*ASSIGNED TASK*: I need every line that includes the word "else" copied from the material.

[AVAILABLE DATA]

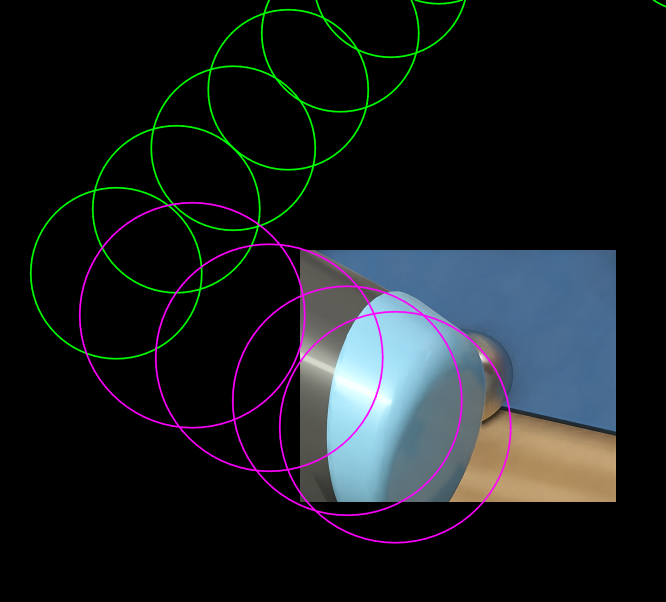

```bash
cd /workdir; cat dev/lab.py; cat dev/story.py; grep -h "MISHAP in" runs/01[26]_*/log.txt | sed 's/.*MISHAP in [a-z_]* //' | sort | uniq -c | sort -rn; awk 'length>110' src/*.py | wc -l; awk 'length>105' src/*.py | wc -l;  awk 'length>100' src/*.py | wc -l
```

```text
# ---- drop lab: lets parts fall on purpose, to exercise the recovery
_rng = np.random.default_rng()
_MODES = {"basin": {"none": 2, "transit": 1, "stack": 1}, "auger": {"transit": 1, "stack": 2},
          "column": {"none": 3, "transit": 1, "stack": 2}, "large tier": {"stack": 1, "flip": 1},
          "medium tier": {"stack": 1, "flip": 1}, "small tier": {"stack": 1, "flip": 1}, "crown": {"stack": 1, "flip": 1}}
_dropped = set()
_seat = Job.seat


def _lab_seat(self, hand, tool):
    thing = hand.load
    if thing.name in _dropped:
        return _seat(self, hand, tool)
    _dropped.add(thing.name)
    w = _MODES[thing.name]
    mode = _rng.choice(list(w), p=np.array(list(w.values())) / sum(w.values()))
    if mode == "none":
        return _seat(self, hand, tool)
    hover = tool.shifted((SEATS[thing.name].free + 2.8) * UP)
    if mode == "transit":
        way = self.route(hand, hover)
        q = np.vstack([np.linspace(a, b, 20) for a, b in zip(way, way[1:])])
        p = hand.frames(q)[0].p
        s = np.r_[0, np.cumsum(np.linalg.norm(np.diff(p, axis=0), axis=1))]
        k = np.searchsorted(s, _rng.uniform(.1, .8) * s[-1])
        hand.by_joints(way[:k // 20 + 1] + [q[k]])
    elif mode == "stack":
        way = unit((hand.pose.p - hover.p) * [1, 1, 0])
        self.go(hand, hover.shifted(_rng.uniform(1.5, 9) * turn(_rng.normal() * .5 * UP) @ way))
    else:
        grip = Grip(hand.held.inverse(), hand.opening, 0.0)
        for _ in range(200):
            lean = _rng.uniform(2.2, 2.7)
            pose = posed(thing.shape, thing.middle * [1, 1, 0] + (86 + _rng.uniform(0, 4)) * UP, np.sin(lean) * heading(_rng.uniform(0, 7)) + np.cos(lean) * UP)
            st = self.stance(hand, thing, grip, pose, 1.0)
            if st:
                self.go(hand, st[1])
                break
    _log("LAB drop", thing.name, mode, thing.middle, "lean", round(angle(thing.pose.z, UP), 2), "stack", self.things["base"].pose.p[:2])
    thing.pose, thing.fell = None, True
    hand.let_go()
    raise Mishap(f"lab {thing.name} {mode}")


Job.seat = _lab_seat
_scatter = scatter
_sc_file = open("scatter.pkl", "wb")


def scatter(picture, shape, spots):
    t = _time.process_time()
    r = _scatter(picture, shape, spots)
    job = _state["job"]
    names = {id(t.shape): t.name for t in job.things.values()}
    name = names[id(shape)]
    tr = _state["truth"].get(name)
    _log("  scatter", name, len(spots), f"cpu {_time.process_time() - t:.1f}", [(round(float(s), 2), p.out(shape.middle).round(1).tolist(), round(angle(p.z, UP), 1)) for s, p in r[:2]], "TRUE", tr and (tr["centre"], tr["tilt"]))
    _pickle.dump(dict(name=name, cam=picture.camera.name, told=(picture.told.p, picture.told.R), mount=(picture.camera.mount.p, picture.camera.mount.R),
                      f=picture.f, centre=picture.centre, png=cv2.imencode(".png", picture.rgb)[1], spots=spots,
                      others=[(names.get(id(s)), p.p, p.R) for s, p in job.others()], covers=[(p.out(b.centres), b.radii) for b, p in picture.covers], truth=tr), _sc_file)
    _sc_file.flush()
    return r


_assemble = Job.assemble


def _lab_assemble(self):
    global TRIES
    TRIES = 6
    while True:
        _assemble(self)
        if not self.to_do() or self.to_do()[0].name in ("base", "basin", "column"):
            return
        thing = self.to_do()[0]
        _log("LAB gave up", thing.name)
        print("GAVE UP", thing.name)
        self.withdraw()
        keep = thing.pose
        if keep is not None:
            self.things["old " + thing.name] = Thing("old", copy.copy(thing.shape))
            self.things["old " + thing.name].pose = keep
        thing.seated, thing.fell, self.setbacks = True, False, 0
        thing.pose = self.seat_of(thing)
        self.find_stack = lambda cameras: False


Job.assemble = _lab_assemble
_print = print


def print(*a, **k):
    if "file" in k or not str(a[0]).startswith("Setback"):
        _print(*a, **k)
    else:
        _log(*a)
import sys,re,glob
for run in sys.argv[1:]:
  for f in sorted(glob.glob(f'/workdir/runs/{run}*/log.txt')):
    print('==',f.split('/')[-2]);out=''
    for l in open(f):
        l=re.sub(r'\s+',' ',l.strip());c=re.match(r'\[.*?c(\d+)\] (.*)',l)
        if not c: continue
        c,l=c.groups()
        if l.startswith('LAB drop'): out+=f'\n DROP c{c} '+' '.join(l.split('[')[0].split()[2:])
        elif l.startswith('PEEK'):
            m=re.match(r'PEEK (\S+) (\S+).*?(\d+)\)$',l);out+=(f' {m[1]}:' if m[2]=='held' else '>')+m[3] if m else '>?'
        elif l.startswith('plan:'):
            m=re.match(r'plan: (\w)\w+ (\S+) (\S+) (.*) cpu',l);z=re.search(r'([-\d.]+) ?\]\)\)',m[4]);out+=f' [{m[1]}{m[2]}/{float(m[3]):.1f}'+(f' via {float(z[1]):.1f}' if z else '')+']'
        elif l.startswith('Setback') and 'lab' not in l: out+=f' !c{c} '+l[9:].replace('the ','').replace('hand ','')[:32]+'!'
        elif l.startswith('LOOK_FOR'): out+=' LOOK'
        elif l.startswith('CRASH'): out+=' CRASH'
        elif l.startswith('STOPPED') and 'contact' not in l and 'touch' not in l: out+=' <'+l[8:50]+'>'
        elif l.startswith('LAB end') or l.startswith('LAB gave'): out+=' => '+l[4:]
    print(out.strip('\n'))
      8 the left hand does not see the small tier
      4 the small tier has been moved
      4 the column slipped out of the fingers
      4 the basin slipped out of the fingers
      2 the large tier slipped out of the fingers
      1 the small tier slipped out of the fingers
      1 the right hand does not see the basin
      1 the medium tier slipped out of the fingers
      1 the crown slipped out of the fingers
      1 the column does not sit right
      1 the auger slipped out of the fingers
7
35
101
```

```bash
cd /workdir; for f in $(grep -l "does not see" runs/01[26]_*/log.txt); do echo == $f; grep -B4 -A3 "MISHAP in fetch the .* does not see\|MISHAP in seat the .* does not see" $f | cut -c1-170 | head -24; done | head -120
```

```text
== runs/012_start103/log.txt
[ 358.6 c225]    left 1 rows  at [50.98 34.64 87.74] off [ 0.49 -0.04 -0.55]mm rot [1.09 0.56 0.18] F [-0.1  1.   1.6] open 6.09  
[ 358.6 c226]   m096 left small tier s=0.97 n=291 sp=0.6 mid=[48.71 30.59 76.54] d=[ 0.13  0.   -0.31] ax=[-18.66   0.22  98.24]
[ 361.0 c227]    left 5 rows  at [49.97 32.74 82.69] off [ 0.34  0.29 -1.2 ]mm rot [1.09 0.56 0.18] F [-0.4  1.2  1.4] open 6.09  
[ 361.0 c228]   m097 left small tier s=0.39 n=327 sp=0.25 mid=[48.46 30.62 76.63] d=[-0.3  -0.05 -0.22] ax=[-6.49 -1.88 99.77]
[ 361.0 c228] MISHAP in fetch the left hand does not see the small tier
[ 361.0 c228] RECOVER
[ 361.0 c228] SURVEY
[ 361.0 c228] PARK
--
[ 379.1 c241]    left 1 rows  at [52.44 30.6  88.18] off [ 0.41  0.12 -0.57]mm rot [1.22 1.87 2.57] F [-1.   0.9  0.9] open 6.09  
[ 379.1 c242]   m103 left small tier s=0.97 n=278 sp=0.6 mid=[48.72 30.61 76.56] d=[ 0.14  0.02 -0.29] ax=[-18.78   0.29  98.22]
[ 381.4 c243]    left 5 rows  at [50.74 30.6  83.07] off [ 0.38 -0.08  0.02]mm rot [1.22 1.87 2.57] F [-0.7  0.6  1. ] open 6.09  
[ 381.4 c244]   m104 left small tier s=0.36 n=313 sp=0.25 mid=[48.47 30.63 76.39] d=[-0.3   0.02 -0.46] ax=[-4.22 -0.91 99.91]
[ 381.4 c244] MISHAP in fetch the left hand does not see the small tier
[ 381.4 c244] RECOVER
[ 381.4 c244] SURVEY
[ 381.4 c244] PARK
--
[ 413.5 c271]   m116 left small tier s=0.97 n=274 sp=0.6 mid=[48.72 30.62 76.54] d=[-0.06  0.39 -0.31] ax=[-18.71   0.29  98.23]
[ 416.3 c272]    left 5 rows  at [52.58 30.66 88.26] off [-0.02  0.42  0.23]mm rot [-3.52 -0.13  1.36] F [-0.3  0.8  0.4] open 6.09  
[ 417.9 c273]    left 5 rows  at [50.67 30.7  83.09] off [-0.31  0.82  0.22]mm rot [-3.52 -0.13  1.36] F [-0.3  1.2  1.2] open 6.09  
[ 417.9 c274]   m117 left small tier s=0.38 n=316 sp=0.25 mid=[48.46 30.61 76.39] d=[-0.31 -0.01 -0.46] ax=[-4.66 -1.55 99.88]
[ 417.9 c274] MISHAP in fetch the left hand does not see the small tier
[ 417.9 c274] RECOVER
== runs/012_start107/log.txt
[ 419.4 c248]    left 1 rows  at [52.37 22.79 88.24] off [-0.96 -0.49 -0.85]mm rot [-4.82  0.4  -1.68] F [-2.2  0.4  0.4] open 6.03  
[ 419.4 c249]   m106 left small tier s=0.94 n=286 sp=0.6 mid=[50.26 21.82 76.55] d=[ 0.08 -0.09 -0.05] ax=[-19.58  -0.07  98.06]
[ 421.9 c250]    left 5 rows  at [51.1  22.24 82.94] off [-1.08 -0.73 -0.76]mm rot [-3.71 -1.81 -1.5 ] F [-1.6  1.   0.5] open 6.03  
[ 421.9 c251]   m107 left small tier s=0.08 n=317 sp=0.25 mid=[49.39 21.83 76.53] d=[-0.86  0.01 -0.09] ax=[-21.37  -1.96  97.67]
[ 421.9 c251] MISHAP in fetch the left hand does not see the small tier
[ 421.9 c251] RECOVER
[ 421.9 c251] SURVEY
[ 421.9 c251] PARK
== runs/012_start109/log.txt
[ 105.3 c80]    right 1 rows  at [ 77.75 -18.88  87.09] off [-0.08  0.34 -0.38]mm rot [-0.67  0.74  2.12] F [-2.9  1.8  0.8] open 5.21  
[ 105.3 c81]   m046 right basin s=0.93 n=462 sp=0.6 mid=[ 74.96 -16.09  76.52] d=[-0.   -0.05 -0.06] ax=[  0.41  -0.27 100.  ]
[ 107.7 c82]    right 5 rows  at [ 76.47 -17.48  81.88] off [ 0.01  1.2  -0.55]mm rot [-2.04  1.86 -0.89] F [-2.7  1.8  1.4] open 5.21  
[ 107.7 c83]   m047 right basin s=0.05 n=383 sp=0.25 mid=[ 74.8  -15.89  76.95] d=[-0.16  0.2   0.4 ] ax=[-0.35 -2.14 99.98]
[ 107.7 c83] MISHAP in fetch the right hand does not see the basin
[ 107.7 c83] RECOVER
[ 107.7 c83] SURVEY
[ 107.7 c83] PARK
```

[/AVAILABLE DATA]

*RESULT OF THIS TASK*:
    else:
    else:
            m=re.match(r'PEEK (\S+) (\S+).*?(\d+)\)$',l);out+=(f' {m[1]}:' if m[2]=='held' else '>')+m[3] if m else '>?'
            m=re.match(r'plan: (\w)\w+ (\S+) (\S+) (.*) cpu',l);z=re.search(r'([-\d.]+) ?\]\)\)',m[4]);out+=f' [{m[1]}{m[2]}/{float(m[3]):.1f}'+(f' via {float(z[1]):.1f}' if z else '')+']'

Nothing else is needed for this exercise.